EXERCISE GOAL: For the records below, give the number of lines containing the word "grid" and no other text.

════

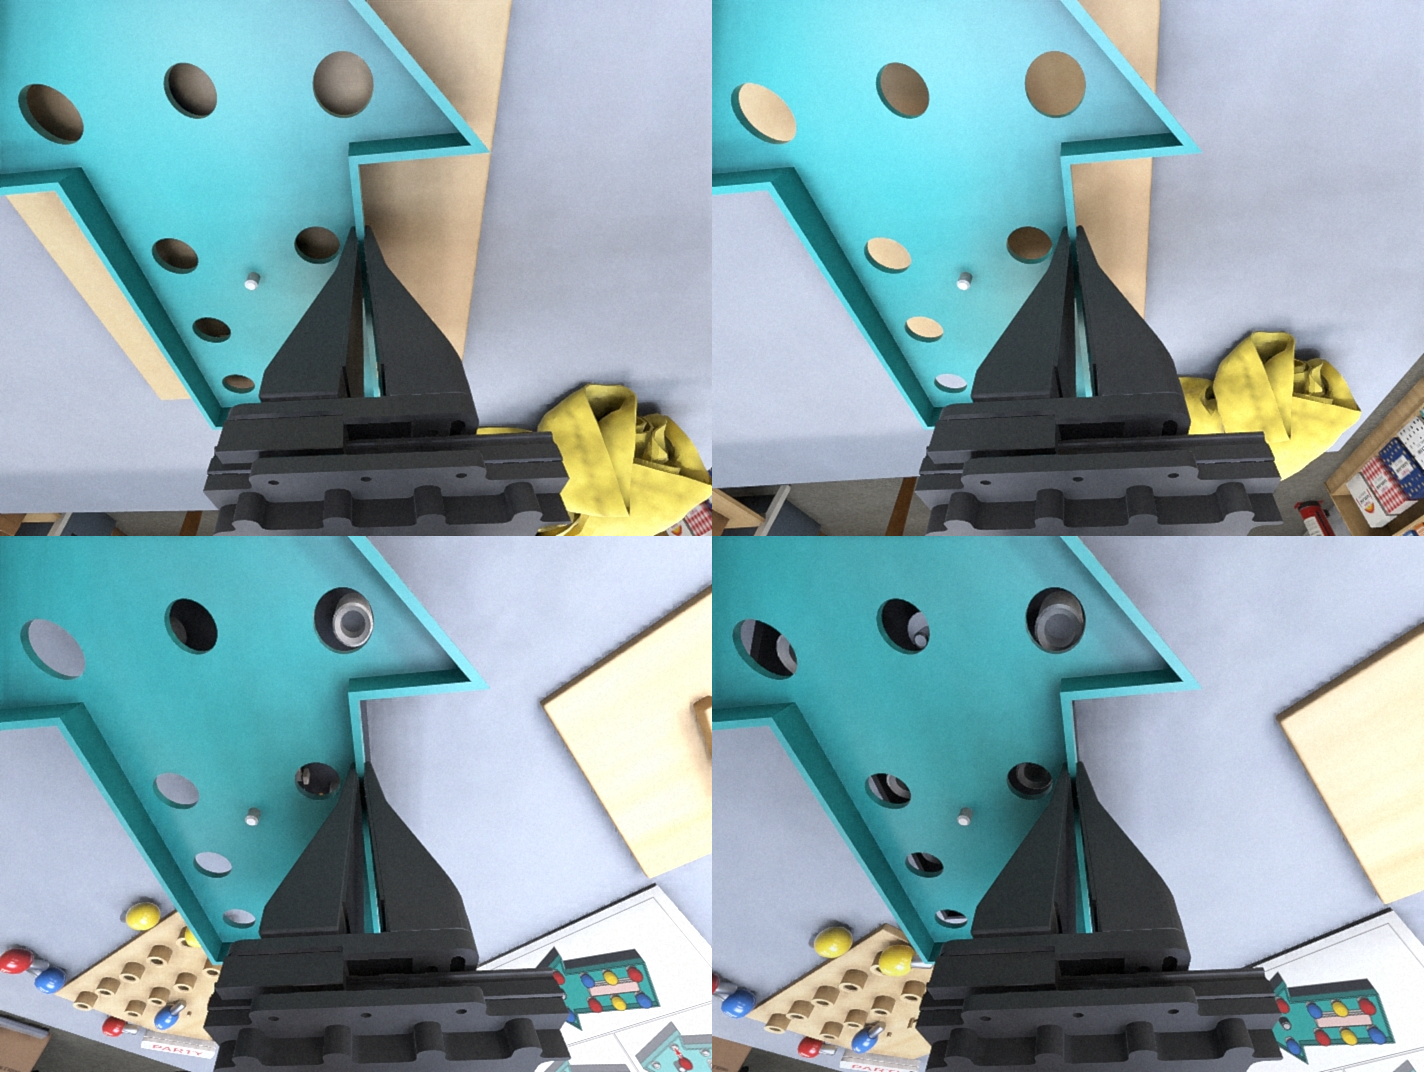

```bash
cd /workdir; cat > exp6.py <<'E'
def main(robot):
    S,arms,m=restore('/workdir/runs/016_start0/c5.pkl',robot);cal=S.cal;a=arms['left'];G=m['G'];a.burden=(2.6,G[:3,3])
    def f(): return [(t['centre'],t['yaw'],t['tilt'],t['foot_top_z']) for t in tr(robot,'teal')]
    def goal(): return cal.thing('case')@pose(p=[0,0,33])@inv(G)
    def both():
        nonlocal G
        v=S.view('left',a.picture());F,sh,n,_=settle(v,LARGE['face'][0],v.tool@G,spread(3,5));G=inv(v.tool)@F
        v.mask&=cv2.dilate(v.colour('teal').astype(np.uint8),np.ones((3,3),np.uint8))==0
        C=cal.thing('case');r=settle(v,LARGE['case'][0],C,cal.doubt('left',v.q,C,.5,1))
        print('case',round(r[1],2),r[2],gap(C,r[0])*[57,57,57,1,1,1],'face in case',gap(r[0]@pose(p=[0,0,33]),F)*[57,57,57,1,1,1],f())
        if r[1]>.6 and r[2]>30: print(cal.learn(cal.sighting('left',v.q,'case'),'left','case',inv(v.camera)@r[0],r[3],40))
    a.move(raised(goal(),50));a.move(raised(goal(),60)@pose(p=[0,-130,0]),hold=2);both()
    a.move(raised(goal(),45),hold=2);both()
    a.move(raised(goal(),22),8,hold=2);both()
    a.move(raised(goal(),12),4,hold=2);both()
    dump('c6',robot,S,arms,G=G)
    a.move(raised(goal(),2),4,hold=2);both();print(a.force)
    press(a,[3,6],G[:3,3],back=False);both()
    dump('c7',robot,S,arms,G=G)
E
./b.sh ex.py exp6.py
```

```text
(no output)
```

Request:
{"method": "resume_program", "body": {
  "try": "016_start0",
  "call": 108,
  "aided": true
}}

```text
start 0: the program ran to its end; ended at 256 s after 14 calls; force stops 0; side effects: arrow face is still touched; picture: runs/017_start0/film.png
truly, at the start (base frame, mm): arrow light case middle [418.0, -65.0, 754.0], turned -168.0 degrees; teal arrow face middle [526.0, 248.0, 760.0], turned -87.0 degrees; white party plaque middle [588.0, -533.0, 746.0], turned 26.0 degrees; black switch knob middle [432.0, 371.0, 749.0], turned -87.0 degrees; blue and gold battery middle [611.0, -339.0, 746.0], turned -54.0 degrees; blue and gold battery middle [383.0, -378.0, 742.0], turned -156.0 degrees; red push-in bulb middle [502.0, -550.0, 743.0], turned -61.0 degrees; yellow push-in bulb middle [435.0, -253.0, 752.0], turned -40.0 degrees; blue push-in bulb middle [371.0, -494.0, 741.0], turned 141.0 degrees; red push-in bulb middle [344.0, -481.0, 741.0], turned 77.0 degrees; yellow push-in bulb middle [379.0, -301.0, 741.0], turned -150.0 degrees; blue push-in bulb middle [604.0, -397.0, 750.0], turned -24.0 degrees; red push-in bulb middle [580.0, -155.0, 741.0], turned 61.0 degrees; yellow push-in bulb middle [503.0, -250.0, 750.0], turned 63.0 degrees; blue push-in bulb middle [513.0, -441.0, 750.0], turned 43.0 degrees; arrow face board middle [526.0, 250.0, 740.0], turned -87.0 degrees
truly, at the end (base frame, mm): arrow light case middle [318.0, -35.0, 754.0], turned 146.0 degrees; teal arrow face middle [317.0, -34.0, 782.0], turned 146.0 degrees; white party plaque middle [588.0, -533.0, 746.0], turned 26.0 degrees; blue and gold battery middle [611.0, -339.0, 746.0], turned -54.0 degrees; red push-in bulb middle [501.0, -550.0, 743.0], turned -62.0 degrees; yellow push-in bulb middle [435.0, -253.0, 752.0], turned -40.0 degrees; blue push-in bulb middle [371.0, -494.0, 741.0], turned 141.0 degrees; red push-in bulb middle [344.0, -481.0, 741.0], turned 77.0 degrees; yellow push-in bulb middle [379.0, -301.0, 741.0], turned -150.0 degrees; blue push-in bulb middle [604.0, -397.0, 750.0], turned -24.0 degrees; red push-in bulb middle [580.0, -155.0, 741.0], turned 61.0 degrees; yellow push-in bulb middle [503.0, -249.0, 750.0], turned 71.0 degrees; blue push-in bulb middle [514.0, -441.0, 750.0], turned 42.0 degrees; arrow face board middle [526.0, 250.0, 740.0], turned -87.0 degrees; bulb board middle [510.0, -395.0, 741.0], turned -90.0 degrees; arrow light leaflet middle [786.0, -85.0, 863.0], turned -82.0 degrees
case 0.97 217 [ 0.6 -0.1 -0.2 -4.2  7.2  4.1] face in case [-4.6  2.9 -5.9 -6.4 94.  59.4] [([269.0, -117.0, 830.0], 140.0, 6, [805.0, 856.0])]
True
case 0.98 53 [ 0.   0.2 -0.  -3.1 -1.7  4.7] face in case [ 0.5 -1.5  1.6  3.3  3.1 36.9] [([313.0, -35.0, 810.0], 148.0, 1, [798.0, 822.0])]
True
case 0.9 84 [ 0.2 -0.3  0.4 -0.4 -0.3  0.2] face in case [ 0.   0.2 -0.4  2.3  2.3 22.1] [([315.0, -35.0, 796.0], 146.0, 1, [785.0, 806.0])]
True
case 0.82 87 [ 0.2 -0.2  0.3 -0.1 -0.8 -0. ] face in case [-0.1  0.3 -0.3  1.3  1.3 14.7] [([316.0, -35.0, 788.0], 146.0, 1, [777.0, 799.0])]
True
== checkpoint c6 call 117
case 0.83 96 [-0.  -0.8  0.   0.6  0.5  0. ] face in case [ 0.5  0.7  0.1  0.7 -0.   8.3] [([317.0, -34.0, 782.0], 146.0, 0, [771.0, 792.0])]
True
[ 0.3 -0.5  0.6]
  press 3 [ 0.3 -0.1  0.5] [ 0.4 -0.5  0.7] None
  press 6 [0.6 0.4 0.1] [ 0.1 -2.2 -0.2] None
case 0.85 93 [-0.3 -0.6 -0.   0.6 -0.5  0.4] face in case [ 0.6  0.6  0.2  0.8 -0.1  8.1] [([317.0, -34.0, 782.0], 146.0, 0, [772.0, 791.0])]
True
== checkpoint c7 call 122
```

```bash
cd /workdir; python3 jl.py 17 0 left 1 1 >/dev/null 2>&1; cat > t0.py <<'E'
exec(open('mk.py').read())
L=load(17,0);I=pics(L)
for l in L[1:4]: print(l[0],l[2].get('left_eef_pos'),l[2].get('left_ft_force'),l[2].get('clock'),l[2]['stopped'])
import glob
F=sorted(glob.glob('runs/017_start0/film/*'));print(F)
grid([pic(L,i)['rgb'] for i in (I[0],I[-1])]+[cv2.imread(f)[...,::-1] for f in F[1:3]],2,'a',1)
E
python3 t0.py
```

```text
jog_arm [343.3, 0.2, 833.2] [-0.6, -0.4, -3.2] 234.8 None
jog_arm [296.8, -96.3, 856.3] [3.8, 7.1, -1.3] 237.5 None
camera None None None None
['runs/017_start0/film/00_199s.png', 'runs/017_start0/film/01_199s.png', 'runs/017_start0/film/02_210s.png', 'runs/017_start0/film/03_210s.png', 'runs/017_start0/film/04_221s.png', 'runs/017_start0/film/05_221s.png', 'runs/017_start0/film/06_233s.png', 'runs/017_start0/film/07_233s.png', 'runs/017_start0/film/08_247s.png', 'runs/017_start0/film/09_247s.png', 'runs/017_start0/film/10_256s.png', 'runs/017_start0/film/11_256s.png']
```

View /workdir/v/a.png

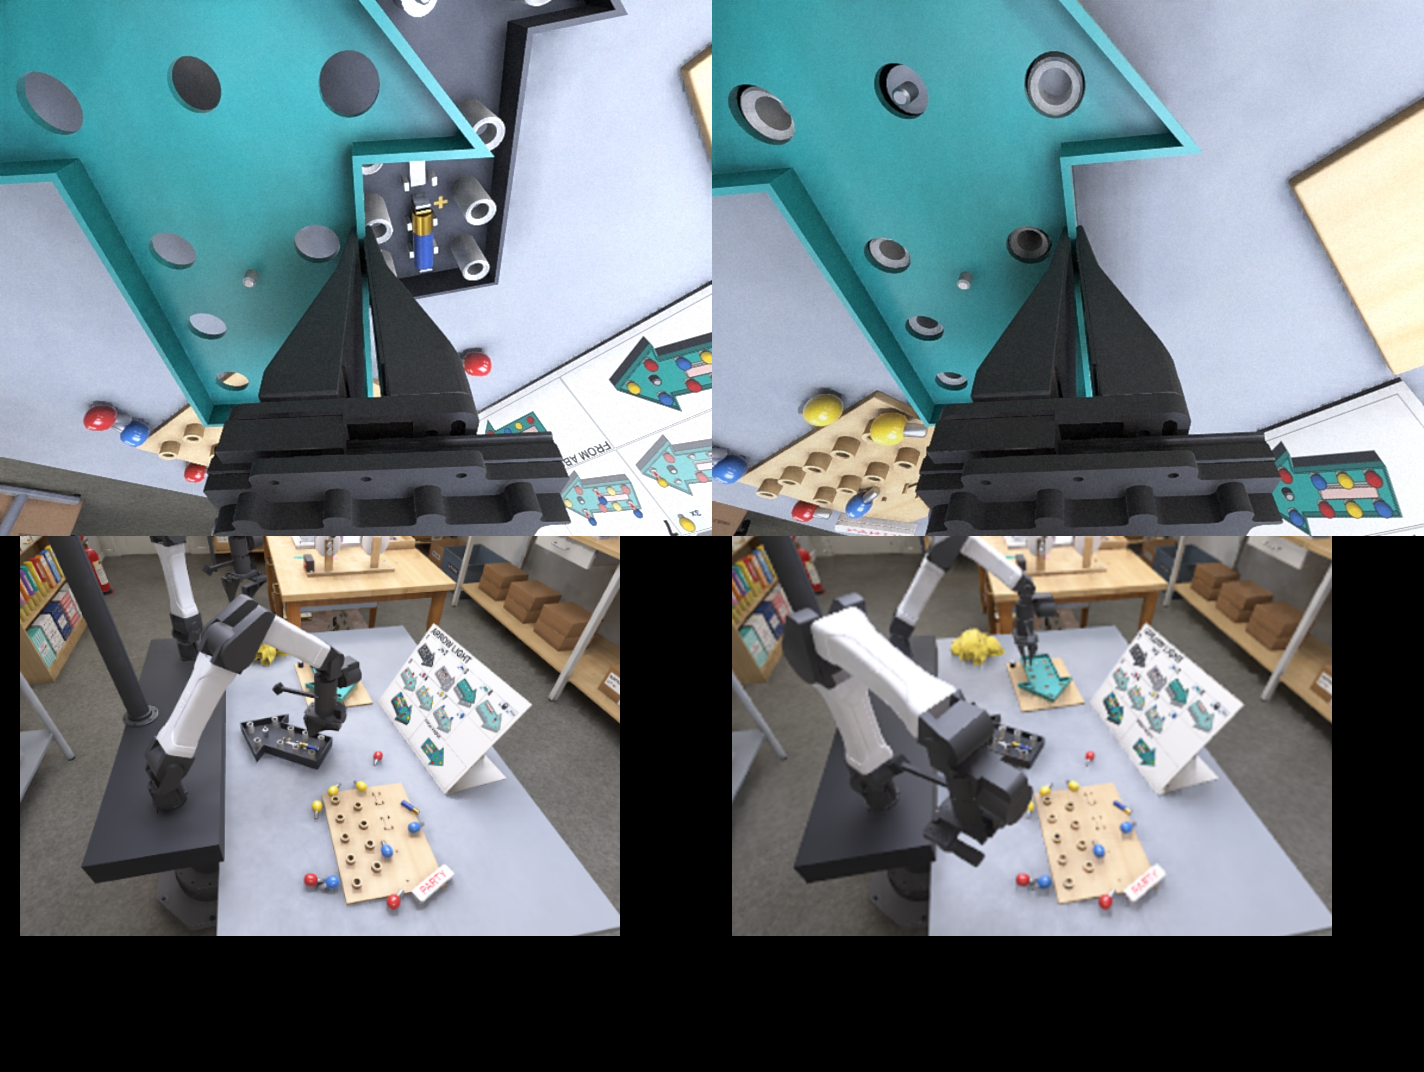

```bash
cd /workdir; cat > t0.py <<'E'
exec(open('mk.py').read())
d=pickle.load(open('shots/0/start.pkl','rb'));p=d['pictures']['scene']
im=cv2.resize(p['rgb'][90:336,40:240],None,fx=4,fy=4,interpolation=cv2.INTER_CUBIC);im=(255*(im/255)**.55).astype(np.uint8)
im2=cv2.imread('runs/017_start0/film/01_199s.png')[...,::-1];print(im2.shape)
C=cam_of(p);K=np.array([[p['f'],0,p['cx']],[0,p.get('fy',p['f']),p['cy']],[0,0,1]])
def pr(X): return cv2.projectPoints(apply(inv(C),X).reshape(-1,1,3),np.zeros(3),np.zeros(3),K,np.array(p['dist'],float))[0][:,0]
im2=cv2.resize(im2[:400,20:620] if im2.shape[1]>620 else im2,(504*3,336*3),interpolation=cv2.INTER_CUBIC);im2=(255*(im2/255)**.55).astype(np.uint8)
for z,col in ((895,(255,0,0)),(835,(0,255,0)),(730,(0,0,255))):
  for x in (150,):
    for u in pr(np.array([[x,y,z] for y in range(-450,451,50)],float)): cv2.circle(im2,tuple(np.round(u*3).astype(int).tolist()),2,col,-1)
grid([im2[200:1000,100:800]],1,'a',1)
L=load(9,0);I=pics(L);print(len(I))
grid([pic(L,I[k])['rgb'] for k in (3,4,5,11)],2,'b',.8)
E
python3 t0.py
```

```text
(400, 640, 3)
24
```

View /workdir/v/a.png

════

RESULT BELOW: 3